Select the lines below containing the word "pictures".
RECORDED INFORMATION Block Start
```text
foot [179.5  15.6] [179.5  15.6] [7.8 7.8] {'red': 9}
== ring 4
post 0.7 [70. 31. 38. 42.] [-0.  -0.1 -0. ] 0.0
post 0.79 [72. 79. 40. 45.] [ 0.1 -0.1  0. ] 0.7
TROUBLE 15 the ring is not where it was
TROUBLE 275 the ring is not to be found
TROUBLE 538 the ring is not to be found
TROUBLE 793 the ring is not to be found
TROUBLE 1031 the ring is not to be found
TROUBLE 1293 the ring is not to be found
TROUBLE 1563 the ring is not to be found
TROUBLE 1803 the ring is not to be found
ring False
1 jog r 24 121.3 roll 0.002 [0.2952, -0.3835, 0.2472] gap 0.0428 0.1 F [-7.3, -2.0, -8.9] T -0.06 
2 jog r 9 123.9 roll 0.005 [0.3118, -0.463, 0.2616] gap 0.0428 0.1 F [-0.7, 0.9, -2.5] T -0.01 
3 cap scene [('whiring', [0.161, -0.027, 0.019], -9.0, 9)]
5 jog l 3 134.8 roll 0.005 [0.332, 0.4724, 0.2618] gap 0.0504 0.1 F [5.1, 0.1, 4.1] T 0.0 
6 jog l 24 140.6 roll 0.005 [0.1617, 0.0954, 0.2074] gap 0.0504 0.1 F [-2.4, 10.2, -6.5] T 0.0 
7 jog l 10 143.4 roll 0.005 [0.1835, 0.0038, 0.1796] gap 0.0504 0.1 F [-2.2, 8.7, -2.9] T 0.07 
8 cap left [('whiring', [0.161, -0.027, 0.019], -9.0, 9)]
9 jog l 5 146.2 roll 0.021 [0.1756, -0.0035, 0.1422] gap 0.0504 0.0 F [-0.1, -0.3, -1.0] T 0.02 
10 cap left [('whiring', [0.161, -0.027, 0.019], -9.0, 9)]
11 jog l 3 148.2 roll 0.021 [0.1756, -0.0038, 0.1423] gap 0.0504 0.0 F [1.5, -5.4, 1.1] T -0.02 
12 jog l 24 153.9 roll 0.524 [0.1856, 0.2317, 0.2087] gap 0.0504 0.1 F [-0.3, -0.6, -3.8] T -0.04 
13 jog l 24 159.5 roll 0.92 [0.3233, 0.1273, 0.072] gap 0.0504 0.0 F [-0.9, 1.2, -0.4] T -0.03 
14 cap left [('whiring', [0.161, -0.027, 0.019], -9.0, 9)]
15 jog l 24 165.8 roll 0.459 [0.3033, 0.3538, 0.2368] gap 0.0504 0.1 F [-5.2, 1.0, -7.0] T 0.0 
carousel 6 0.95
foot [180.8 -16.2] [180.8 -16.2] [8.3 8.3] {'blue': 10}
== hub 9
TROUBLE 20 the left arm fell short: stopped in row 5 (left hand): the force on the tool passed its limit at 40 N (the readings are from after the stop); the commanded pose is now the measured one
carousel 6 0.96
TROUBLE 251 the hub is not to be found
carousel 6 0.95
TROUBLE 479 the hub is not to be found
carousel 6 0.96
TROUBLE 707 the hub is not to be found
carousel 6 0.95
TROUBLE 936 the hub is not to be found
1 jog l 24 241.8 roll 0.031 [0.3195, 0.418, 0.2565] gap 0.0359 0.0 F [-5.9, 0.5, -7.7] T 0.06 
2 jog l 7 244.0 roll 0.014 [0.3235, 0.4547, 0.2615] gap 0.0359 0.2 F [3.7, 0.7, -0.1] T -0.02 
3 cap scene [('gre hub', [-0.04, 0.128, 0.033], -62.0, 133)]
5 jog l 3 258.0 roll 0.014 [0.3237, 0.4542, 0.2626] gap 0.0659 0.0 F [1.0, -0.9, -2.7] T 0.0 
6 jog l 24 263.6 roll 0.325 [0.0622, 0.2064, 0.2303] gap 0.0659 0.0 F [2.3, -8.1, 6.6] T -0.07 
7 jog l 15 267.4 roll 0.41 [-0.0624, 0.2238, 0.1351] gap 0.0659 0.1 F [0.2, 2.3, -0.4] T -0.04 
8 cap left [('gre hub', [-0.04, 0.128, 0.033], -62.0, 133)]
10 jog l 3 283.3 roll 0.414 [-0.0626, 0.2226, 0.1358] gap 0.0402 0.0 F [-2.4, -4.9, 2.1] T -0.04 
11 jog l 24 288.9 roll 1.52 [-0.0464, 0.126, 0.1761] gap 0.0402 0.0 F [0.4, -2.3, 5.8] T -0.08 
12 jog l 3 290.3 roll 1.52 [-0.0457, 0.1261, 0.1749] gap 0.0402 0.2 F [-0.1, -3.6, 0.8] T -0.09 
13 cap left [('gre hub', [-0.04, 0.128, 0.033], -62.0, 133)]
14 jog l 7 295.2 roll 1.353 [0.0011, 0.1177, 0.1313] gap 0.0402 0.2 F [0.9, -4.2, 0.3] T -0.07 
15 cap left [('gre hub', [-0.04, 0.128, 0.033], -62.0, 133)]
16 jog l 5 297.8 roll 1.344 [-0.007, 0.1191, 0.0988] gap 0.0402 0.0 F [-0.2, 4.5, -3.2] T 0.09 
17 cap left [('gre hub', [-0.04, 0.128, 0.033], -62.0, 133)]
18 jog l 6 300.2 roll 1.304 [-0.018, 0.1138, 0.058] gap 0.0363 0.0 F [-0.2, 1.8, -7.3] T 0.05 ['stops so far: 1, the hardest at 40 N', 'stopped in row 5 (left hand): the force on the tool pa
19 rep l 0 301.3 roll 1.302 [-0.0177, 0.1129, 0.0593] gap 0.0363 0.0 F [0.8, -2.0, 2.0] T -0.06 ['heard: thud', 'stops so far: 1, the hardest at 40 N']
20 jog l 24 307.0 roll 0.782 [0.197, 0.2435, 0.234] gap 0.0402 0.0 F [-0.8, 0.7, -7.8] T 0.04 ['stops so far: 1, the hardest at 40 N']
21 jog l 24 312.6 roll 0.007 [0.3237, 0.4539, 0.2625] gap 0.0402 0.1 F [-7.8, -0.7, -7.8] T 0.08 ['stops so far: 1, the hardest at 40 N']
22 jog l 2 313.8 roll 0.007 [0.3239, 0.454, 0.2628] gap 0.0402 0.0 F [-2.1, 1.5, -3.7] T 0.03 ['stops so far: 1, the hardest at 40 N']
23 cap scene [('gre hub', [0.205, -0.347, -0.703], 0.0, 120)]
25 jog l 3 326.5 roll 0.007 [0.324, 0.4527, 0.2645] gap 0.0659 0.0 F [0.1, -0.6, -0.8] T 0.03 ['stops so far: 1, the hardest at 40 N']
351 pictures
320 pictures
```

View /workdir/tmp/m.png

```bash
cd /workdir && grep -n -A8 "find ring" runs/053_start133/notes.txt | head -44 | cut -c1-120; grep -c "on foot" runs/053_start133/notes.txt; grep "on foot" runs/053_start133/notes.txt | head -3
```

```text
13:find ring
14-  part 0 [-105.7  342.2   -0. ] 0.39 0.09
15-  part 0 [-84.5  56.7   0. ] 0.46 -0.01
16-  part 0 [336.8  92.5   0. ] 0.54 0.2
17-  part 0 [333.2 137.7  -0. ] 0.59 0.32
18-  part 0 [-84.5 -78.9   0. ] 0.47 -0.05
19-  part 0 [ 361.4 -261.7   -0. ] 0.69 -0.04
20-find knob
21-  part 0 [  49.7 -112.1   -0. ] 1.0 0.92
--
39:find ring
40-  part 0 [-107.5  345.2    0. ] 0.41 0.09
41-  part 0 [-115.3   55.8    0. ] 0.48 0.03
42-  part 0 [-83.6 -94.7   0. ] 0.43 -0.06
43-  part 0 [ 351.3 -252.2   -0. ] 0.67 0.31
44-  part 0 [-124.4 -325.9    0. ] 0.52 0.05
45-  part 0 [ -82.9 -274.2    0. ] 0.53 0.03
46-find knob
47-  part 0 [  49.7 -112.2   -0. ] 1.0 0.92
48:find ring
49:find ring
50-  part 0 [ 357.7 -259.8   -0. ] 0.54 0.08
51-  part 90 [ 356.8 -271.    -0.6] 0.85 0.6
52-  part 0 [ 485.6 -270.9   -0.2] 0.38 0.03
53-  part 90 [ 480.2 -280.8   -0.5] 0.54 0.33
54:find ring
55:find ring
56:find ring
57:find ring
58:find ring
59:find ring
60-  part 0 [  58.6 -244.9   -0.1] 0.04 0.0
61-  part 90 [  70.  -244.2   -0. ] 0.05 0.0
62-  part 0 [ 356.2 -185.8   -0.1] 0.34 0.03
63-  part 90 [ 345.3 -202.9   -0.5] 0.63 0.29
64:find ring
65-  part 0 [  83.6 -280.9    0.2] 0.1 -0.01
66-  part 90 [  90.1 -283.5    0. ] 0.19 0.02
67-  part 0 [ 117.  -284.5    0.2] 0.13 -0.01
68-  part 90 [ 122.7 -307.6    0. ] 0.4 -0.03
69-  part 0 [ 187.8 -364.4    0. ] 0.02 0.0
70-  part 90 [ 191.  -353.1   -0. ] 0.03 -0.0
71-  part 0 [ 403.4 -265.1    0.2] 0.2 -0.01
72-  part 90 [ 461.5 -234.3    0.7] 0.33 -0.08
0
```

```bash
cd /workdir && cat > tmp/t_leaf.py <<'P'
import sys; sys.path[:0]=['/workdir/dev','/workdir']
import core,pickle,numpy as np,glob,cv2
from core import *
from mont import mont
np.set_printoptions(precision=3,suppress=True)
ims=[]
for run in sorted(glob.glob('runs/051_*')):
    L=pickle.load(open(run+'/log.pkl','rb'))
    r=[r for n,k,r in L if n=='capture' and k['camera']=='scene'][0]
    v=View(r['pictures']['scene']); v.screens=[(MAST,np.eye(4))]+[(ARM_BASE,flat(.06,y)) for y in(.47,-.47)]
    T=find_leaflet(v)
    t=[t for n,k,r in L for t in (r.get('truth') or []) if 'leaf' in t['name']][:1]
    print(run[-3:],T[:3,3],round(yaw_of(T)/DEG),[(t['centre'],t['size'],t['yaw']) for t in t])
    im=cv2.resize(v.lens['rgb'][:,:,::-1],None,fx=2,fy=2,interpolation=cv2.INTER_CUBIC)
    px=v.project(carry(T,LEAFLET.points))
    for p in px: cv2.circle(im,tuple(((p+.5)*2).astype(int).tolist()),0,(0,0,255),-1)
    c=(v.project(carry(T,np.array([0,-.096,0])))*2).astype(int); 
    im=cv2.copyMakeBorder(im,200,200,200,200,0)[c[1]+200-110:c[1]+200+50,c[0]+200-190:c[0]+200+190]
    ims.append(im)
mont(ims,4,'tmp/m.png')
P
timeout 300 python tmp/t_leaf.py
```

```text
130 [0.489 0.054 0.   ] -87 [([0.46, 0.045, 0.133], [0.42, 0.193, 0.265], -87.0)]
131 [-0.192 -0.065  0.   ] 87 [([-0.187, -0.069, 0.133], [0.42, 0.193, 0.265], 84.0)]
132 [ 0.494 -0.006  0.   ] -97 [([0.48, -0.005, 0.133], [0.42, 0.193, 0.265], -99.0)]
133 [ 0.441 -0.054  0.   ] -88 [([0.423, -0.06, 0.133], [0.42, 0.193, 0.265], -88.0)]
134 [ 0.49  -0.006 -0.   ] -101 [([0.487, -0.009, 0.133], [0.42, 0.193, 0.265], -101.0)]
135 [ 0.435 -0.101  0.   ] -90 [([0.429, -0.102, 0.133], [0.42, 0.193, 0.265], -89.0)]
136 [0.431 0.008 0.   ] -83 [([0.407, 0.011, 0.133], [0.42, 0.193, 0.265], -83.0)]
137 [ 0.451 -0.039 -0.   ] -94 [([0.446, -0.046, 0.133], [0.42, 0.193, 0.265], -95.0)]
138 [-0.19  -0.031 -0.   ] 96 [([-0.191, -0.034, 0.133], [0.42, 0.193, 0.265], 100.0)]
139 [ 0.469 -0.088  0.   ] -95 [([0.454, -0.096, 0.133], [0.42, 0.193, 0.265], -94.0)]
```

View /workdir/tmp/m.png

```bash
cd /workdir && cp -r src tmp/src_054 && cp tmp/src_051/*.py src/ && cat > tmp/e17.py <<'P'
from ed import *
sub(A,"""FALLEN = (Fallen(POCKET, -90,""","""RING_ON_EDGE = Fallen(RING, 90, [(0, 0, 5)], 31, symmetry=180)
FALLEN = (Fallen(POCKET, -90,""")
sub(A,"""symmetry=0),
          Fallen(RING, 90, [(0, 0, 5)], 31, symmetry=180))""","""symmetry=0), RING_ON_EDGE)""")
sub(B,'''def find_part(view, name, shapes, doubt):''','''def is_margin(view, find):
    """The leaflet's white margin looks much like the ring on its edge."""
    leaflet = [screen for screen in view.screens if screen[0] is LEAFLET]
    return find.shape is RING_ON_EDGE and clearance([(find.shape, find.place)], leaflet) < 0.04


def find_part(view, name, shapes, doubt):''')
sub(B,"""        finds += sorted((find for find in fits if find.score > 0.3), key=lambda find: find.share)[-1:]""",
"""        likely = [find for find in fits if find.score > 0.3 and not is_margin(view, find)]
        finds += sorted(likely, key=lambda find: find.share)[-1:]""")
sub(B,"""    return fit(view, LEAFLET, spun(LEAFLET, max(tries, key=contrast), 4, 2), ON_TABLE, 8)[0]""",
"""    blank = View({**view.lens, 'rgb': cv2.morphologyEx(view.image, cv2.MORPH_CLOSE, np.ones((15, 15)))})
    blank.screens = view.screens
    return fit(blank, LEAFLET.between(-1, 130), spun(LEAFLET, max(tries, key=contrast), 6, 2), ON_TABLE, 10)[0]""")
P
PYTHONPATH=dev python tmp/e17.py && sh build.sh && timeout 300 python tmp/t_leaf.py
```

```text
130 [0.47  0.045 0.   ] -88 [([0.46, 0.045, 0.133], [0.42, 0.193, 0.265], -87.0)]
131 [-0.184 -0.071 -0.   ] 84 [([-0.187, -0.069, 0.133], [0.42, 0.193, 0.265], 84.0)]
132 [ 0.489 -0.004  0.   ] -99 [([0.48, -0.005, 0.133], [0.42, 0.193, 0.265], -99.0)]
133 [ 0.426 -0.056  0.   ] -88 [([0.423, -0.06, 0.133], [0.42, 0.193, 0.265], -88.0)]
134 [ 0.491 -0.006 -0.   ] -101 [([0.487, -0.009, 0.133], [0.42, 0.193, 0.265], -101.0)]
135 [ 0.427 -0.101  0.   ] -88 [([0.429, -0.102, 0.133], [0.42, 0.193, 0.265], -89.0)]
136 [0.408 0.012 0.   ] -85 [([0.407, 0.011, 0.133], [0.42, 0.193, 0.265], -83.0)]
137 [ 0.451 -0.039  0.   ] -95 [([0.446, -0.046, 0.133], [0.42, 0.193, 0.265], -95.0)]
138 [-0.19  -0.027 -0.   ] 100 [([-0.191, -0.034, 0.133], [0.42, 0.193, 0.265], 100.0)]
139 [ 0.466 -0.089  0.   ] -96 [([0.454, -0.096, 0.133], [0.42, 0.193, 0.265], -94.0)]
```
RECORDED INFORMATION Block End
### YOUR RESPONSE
351 pictures
320 pictures
    v=View(r['pictures']['scene']); v.screens=[(MAST,np.eye(4))]+[(ARM_BASE,flat(.06,y)) for y in(.47,-.47)]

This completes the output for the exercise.